Like most people, I suspect, I don’t believe that’s the case; the pace, priorities and nature of modern life in the industrialized world create an environment that is not ultimately a human paradise. The unease people report as information overload or future shock is not a product of digital technology; it predates even the mobile telephone. It comes from the way we live, the division of time and the emphasis on getting more done, and our naïve (in the sense of inexperienced rather than careless or foolish) use of abstract systems in the form of government bureaucracy and commercial companies to take advantage of our collective strength and to attempt to ensure fairness; we have come to see these systems as external objects, and are only now beginning to understand them as re-editable products. Digital technology is one of the coping strategies we have evolved to deal with a sense of disconnection, of being out of control; a treatment for the symptom rather than the disease, but which has enabled us to see our own reflection and to understand the situation.
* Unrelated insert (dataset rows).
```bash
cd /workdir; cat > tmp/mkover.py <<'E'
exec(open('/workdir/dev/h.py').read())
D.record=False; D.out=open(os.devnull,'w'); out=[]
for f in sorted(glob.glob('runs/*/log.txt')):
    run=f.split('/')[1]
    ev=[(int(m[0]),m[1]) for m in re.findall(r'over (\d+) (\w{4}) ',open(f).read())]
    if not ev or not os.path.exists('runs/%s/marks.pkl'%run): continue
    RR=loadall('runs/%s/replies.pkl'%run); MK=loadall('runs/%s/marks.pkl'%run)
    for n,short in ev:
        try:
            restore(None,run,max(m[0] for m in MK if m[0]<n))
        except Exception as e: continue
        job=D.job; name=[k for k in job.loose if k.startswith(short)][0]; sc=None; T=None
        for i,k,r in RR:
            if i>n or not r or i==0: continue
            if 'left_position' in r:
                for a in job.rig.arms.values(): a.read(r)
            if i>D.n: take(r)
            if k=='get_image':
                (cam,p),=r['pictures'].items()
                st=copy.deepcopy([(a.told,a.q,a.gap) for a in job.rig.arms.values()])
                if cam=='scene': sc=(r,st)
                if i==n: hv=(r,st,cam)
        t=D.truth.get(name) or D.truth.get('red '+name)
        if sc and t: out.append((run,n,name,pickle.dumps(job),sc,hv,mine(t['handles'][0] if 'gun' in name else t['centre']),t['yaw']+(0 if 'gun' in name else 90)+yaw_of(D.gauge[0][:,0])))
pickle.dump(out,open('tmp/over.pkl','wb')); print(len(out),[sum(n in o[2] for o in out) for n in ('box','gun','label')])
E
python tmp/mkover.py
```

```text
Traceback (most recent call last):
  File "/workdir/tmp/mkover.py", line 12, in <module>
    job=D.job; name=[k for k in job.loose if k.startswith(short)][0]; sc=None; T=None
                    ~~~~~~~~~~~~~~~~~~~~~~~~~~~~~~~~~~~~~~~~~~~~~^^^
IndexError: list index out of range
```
Technology is not born pure, however: it is the result of a commercial design process. In other words, there was a demand for something to manage time and space, to connect us, and the society we have gave us mobile phones and the Internet. The revolution was – as all revolutions are – hijacked before it was born. The technologies of reconnection have been incorporated into the structure of the world and have become in some ways part of the problem, but how we use them and respond to them is up to us.